Elle entra dans une cour vide, que la nuit rendait sinistre. Les bâtiments semblaient anciens, mais solides. Elle passa devant un écrito où était inscrit "collège Kadic". Les portes avaient été troquée contre des espèces de porte de coffre fort. Elle se dirigea vers l’une d’entre elles et toqua. Une voix à l’intérieur répondit :
- Mots de passe ?
Celle ci murmura : "Legion".
La porte s’ouvrit.
Elle entra. Tout en marchant, elle parla à la jeune demoiselle qu’elle venait de poser à terre et qui la suivait :
- Je vais t’emmener au réfectoire, je pense que Rosa doit avoir servit le repas. Je t’expliquerai ce qui va se passer après que tu ai pris un peu de force.
Une fois arrivées sur le lieu, elle laissa la fillette à une table et lui dis d’attendre.

Les choses avait bien changés depuis quelques temps. Deux mois après que leurs deux amis partirent pour leurs pays natales, Aelita, Yumi & Jérémie apprirent à leur dépend que Xana n’avait en effet que "disparu". La maladie de la mère de Yumi faisait partie de ses plans. En faite, il avait appris à contrôler totalement les humains, sans avoir recours aux spectres pas assez discret, mais pour cela il lui fallait un certain lapse de temps. Plusieurs mois. La mère de Yumi se faisait possédée, un peu plus tout les jours. Mais malheureusement la jeune asiatique ne le compris que trop tard. Il s’était servit de la mère de Yumi, Akio, pour mettre à bien son projet. Les choses se déroulèrent assez vite : Akio, possédée par Xana, se rendit toutes les nuits dans un mystérieux labo, près de la gare. Yumi avait découvert qu’il s’y trouvait un calculateur bien plus puissant que celui qu’elle connaissait déjà. Ce calculateur générait la puissance du projet de Xana, qui s’appellait "Etoile Noire". L’étoile noire avait été construite dans l’espace par le gouvernement de la Corée du Nord. A l’oeil nu, elle avait la taille de la lune. Xana arriva à s’en emparrer. Elle permettait à Xana d’avoir un contrôle totale sur les habitants de la planete bleue. Et pour avoir une puissance plus grande, il se servit de celle du soleil en suivant la course de ce dernier. C’est pourquoi pendant chaque semaine, le soleil n’apparaissait jamais. La nuit reignait. Mais ce que n’avait pas prévue l’antité, c’est que l’effet de l’étoile noire n’atteignait que les esprits faibles. Jérémie et Aelita avait tenter d’en apprendre plus en s’y introduisant. Durant leur enquète, ils avaient découvert que l’étoile noire devait stopper toutes les semaines son activité, pendant 24heures, car les rayons qui émanaient de l’engin étaient des plus néfastes pour les habitants de la planète Terre. Pendant ces 24heures, tout redevenait normal : le soleil se levait et couchait, les habitants dormaient, mangeait, allaient au travail, s’occupait de leurs familles et amis... bref une vie tout à fait banale. Un jour de repos où les résistants au pouvoir de Xana ne courraient aucun dangers.

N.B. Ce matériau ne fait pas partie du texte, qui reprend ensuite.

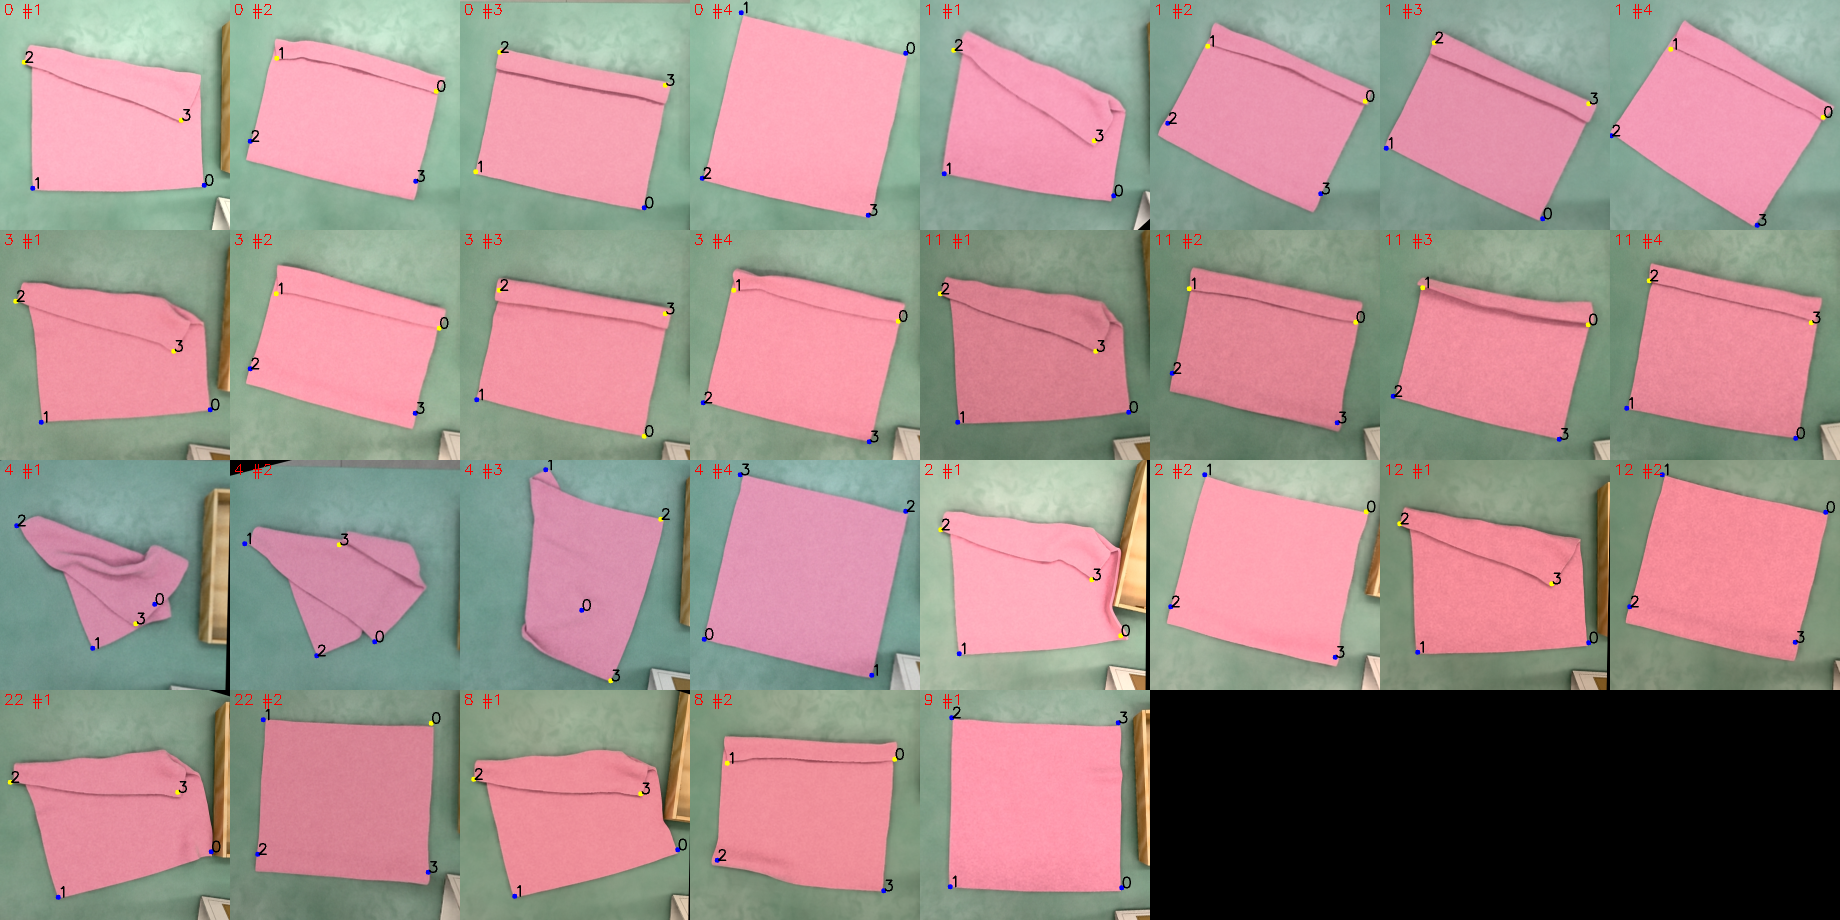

Entre temps, Yumi chercha des informations concernant ses amis : si ils étaient encore en vie, notamment. Au bout de quelques semaines, un informateur lui apprit que presque la totalité des Italiens avaient été possédés. Seuls quelques habitants résistaient encore et toujours à l’envahisseur. Quant à l’Allemagne, Xana s’en était servit comme "fournisseur d’esclave". Elle tenta d’appeler ses deux amis avec l’aide de leurs portables, ou encore grâce à leurs mails, mais sans succès. Elle finit par penser qu’elle avait perdu un ami, et un être qu’elle chérissait plus que tout au monde. La question qui revenait sans cesse dans son esprit c’était : "morts ou possédés?". Rien que cette pensé lui glaçait le sang, c’est pourquoi elle s’occupait le plus possible l’esprit, afin de ne pas faiblir.

Malgré le temps passé, j’ai toujours la sensation d’avoir ses bras autour de moi, son souffle dans mon coup, l’impression que je respire encore parce qu’il respire. Si je ferme mes yeux, mon coeur s’emballe, comme ce soir là.